Его позвали в соседний дом для разговора со стариками. Когда он вошёл, то увидел: старуха истово молилась на приставленную к печке икону Богородицы. Старик ходил по комнате со спокойным лицом, которое говорило, что он со всем смирился. Из разговора с допрашивавшими его командирами понял, что сын его сбежал, офицеры погибли, а дочь взята в плен. И, судя по тому, как красные последними словами поминают подъесаула Похитайло, он жив и попытается, возможно, их освободить.

Дознаватели заподозрили в старике большую шишку и поэтому позвали комиссара. Как только он вошёл, тут же распорядился забрать икону, уселся на табурет и приказал старикам отвечать на вопросы чётко, ясно, безо всяких там эмоций. У него не имелось времени. Он торопился: на следующее утро они должны были отправиться дальше. Таков был приказ. Комиссар смотрел на них снизу вверх и думал, как властно и вольно распоряжаться жизнью вот таких людей. Григорий Иванович Манжола на самом деле не знал ни страха, ни раскаяния, когда приходилось прерывать чужую жизнь до удивления примитивным способом — нажатием курка или лёгким взмахом шашки, а ещё лучше — сабли, взятой им у одного князя, с золотой рукоятью, из дамасской стали; она, тяжёлая, входила в тело, особенно в шею, как в сало нож, а он любил при этом приговаривать: «к повешению через отрубание головы саблей». И, кажется, на самом деле он не знал, что такое жизнь. Он и свою не берёг и не понимал, почему другие за неё цеплялись. Умер человек и — нет его. А если человек живёт, то разве он — есть? Тоже его нет. Кто знает, например, в Америке, что есть на свете такой человек Григорий Манжола? Никто.

Он наперёд знал, как будут вести себя люди на допросах, предугадывал ответы, знал, кто лукавит, а кто врёт как сивый мерин. Порою комиссар, успокаивая обречённого, произносил своим густым голосом: «Погоди, погоди, гад, я тебе отрубать голову не буду, а всего лишь жилку пресеку, и живи дальше». И выполнял обещанное: острой саблей слегка касался шеи пленного и пресекал движение крови по артерии; кровь лилась, пока человек не умирал. И тогда он вопрошал: «Так тебе разве легче, чем без головы? Не легче». И даже жалел человека, который не понимал, в чём истинное его счастье.

Манжола лениво посмотрел на стариков и понял: перед ним стоят, возможно, по-своему неплохие люди, но для него — белая сволочь. А поэтому, что бы они ни говорили, правду или будут врать, не имело значения, — он всё равно поступит по-своему. Лишит их жизни.

— Кто вы такие? — нарочито отвлечённо, незаинтересованно спросил он, расслабляя ноги, вытянув их и положив одну на другую.

— А кто вы такие? — спросил в свою очередь князь, приложив руку к груди. — Мы с супругой едем, нас останавливают и приступают допрашивать!

— Я — комиссар полка, отвечать! За ложь — расстрел. Вы — белые?

— Я не скрываю, мы — белые, — отвечал со спокойствием необыкновенным князь. — И я знаю, что вы — красный.

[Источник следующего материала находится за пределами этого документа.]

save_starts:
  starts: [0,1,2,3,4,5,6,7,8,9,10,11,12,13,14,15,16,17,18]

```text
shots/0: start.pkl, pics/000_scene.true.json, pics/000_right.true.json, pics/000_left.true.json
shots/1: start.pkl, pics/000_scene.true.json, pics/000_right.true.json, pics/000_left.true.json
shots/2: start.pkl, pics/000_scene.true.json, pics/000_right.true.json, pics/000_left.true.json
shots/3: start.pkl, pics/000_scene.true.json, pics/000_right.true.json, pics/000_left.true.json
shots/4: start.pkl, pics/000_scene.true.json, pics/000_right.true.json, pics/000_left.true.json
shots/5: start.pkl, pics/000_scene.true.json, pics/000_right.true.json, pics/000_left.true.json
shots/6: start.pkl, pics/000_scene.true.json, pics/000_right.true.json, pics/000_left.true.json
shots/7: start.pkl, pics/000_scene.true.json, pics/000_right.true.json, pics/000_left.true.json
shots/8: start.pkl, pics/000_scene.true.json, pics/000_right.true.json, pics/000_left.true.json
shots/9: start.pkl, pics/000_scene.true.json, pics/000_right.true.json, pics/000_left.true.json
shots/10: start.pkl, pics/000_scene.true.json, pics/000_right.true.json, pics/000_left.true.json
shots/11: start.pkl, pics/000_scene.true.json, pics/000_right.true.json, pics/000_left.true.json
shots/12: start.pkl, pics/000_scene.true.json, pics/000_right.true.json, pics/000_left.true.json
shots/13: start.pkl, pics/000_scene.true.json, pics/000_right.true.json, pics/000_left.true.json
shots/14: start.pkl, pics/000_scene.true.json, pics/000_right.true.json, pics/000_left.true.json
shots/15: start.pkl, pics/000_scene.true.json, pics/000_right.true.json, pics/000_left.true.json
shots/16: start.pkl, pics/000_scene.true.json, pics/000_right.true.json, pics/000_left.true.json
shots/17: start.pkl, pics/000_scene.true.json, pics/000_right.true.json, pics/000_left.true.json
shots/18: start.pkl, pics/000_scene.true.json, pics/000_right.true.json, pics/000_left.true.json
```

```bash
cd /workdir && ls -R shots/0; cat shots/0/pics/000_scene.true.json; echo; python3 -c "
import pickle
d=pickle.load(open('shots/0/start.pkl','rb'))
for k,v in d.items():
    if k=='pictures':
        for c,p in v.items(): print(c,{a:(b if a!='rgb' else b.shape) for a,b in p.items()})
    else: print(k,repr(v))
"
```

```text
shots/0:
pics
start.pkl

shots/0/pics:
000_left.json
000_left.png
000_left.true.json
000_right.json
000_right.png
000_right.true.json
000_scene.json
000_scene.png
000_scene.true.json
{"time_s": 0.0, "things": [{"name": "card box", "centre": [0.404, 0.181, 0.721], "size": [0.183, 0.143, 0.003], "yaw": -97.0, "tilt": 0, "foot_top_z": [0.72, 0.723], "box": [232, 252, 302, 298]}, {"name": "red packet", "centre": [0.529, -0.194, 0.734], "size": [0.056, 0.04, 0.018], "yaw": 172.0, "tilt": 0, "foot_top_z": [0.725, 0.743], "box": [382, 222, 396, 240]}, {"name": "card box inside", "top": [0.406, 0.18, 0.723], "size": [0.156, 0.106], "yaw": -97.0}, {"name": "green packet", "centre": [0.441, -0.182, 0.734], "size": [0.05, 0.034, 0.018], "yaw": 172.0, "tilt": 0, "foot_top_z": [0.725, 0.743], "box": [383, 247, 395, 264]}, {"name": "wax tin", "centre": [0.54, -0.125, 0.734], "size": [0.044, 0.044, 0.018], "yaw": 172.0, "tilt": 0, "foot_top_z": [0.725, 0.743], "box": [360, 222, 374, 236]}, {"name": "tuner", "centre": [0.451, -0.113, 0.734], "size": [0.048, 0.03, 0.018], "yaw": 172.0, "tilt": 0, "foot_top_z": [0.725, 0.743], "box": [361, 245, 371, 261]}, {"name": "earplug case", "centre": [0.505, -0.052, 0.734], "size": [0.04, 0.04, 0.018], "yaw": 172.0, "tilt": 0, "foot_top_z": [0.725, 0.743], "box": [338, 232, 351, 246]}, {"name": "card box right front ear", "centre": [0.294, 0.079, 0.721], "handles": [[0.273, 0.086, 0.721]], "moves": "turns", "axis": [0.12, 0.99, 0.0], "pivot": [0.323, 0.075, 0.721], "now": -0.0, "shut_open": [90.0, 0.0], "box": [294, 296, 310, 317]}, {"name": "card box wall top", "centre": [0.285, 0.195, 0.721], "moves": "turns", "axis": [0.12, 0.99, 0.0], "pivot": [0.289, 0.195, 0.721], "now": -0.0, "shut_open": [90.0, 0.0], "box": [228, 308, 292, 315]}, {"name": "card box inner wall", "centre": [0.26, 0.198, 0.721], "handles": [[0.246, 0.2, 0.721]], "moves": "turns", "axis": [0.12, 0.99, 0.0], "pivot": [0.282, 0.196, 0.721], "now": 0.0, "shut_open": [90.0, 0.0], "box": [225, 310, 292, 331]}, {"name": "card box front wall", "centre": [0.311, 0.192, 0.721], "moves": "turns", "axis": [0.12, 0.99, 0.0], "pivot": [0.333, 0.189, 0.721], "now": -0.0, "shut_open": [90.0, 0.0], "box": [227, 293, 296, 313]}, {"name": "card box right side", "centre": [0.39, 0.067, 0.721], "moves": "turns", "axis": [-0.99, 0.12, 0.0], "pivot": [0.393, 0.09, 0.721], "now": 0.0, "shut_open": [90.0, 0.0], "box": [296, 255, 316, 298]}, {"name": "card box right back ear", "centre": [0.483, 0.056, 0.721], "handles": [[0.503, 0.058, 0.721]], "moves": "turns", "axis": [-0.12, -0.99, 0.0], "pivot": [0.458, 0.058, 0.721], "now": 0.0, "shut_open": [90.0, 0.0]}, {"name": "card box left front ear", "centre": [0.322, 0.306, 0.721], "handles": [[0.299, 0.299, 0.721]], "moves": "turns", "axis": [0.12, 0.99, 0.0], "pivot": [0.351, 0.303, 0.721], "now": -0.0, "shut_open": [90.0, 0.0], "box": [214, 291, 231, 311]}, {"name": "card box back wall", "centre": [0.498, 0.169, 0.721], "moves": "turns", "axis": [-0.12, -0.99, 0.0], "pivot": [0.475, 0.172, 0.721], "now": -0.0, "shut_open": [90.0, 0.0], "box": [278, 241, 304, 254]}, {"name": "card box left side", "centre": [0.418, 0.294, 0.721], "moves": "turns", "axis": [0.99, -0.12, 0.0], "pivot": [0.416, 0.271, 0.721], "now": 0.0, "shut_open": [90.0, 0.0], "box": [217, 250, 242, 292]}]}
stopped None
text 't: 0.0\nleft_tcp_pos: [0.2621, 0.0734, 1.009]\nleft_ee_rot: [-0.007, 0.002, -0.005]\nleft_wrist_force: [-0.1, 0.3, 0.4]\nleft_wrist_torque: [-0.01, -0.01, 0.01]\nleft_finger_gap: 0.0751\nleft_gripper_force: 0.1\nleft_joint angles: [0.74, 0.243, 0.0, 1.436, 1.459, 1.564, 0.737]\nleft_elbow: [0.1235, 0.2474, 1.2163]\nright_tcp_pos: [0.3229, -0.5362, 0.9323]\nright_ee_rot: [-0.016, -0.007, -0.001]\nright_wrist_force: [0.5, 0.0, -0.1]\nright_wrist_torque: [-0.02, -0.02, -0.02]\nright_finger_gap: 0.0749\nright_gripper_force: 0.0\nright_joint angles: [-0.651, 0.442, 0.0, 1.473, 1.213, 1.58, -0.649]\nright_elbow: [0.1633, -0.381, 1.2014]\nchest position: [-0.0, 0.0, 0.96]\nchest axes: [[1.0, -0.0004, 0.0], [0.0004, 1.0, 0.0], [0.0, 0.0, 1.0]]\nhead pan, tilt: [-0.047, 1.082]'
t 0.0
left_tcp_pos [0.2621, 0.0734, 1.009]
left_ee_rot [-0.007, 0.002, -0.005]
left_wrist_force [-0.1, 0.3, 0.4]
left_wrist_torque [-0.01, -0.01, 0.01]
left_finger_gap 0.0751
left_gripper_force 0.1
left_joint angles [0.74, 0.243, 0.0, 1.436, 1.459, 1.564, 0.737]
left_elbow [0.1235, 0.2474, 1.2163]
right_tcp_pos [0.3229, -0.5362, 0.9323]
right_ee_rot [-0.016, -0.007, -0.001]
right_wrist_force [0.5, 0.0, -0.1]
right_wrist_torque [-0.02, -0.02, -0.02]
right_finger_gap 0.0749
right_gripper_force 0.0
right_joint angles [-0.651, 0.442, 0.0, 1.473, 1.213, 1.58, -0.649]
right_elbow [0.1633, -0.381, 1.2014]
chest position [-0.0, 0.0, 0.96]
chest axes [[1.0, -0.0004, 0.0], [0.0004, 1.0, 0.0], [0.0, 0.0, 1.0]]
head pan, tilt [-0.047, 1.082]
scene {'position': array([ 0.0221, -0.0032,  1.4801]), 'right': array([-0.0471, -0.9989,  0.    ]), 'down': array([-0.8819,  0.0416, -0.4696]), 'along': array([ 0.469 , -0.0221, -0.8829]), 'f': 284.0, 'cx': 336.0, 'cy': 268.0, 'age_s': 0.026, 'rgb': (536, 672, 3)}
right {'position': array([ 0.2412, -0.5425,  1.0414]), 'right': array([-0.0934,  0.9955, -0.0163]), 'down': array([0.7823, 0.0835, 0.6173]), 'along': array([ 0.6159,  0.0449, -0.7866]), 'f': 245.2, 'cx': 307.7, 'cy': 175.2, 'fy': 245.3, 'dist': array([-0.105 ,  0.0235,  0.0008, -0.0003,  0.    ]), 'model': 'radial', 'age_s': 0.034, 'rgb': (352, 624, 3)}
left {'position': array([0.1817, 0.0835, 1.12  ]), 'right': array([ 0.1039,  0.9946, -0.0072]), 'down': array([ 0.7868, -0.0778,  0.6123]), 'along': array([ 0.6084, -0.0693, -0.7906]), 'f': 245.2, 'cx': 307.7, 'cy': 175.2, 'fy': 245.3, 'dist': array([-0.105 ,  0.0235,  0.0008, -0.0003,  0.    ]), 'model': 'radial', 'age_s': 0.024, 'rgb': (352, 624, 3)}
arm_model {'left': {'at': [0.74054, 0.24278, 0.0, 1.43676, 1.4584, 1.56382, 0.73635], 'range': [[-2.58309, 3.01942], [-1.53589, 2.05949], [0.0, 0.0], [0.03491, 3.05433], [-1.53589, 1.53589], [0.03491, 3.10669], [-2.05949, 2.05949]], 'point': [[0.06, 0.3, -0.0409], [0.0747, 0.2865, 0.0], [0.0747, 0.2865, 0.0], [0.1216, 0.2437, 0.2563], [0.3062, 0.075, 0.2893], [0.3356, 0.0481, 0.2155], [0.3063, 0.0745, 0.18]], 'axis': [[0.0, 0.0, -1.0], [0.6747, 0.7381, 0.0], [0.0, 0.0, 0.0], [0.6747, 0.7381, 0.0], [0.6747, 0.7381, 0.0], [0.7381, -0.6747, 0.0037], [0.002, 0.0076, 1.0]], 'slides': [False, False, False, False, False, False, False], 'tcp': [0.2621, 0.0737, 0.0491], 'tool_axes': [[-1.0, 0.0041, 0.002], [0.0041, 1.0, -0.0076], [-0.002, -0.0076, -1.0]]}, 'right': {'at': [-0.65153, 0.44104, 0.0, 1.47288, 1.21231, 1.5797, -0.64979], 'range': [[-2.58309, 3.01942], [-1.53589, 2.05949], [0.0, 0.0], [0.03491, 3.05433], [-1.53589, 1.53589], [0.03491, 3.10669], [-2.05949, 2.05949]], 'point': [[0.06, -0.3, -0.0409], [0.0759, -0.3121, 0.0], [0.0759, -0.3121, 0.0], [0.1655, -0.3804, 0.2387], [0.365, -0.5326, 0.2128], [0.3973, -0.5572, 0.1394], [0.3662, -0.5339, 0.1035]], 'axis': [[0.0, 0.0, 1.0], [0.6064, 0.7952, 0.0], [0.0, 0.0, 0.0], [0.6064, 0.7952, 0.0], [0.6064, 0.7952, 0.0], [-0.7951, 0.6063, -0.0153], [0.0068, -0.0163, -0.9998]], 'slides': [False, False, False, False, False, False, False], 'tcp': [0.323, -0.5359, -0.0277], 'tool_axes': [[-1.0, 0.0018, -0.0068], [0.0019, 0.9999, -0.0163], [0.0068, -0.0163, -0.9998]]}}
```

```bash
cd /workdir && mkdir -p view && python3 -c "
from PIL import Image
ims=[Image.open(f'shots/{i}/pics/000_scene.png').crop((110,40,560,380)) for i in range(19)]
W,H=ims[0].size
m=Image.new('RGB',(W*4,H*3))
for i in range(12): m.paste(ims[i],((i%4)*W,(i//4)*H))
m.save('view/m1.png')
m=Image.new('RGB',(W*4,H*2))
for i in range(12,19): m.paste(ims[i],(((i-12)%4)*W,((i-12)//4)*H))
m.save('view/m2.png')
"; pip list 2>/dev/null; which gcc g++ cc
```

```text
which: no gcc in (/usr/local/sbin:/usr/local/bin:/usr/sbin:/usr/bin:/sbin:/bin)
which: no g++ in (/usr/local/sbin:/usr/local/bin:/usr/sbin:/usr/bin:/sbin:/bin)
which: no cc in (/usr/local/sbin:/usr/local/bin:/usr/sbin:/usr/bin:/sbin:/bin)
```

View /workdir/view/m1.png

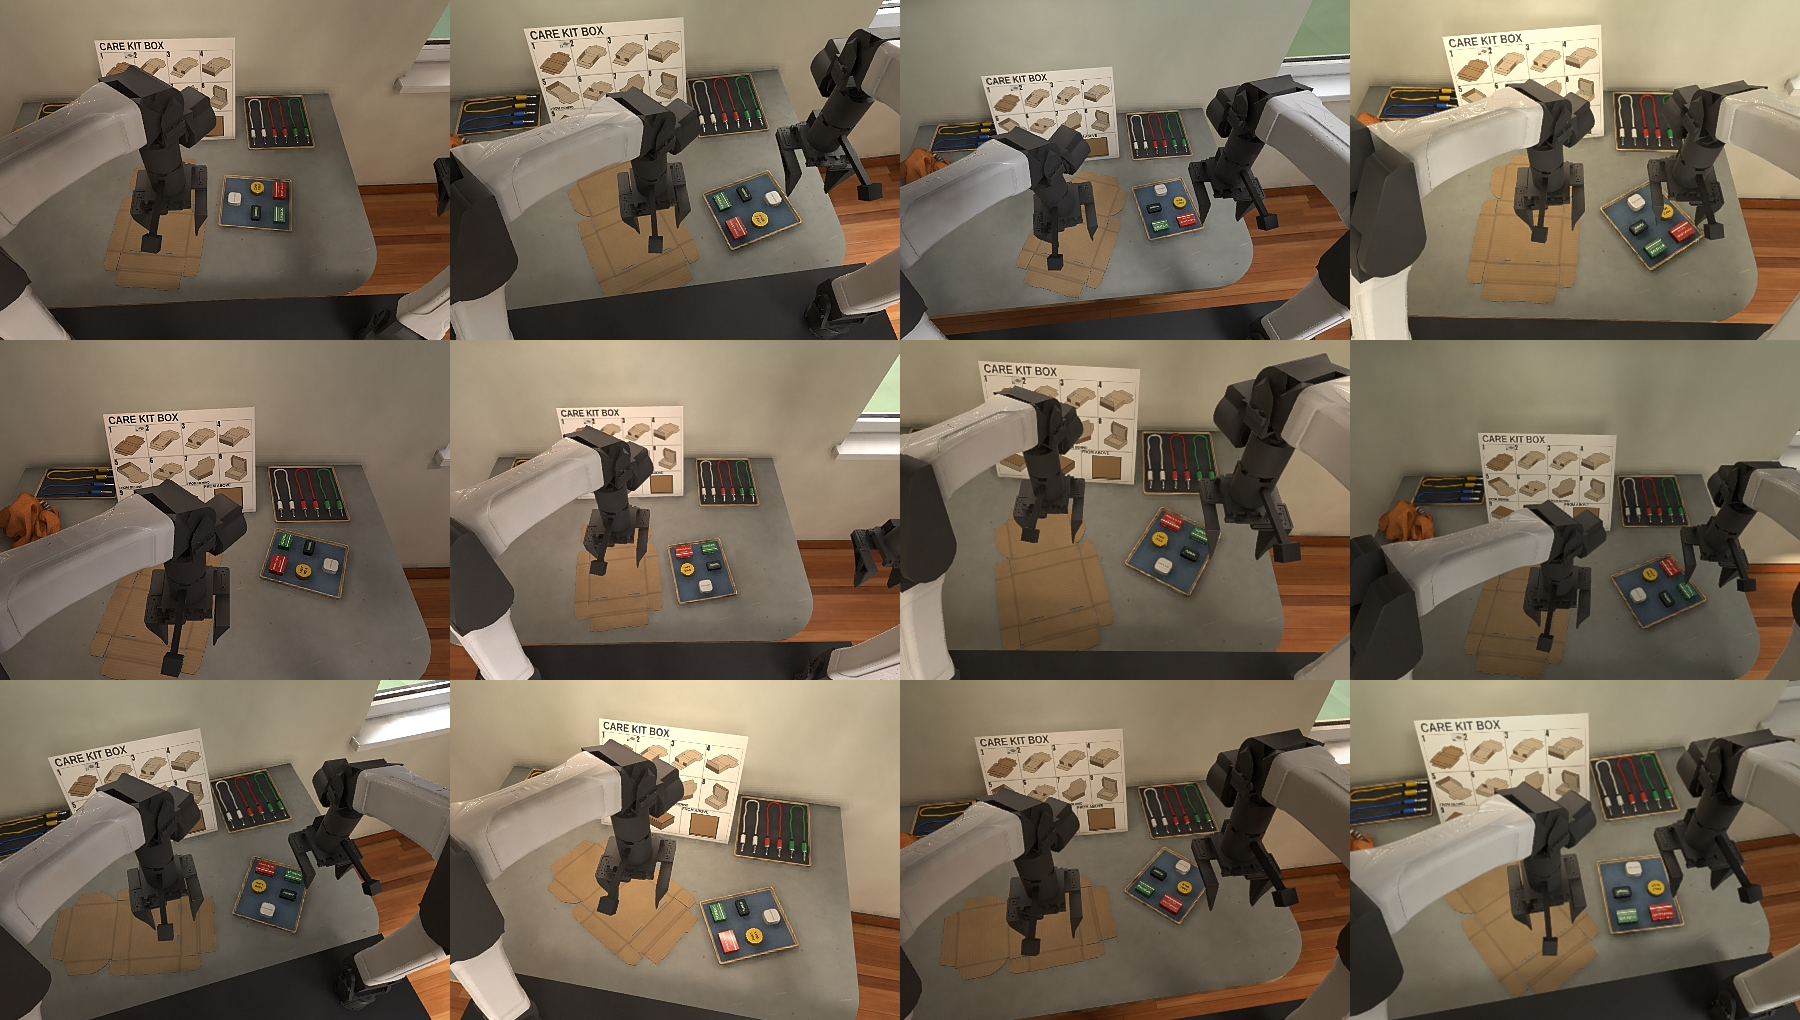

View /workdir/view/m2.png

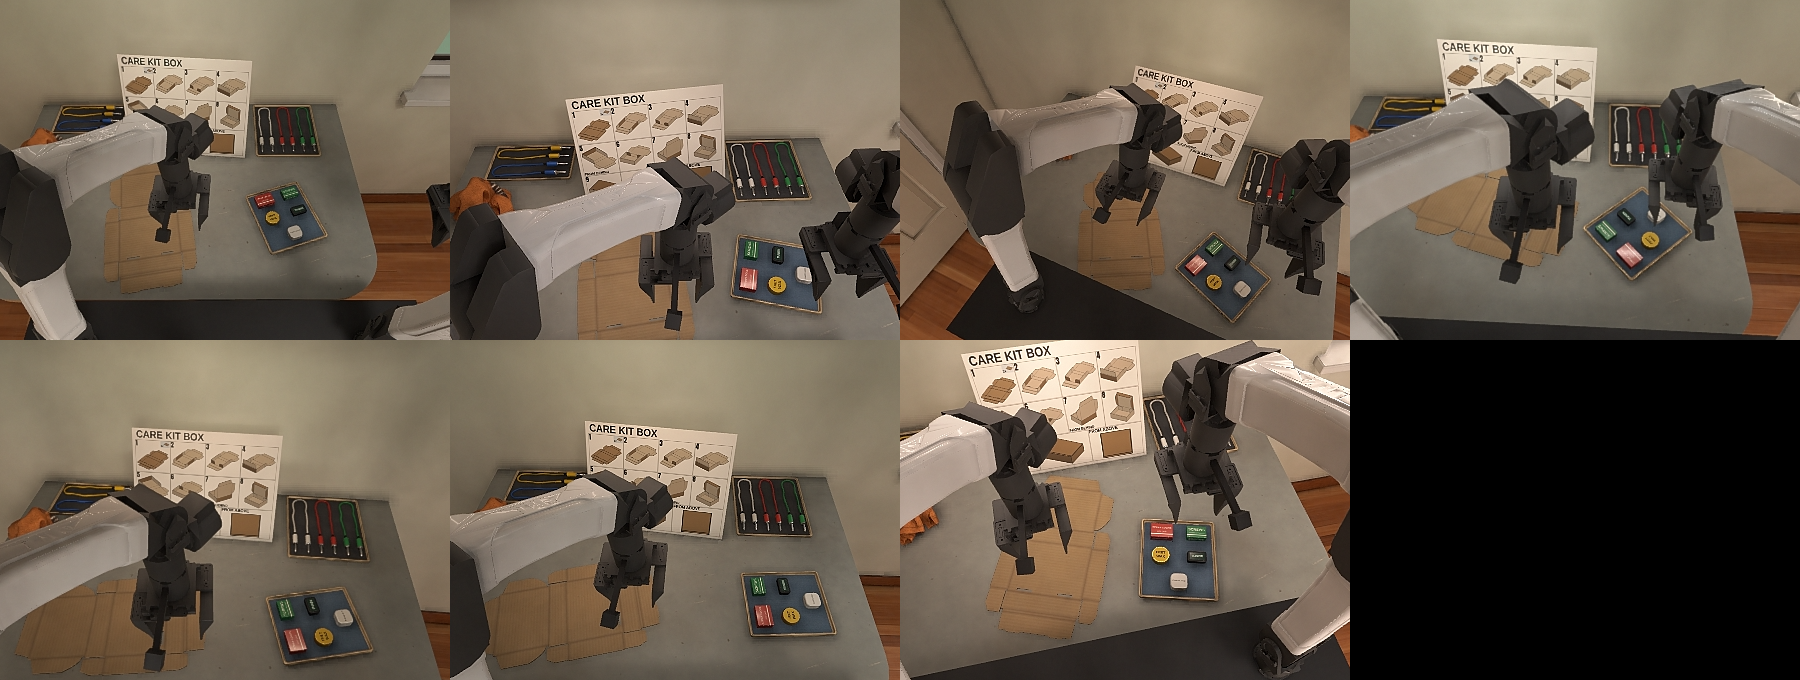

— Да-а, а что это, плохо? — вскинулся вприщур командир, с любопытством посмотрев на тех, кто играл с огнём. Никто ещё не смел ему задавать таких вопросов. Манжола одёрнул кожаную куртку, почувствовав тяжесть кобуры с наганом, оттягивающим бёдра, передвинул её на живот и снова присел, не глядя на стариков, чувствуя лишь брезгливость, зная, что их нужно тут же пустить в распыл, и говорить с ними — пустое дело. Но он хотел, что, пожалуй, было его единственной слабостью, выглядеть перед собой справедливым, оправдывая свои действия. И сказал вслух:

— Мы освобождаем народ от ига негодяев всех мастей. Вот, — он достал из сумки, порывшись в бумагах, портрет Ленина, с поднятой рукой на трибуне. — Вот надо на кого молиться! На, старуха, молись!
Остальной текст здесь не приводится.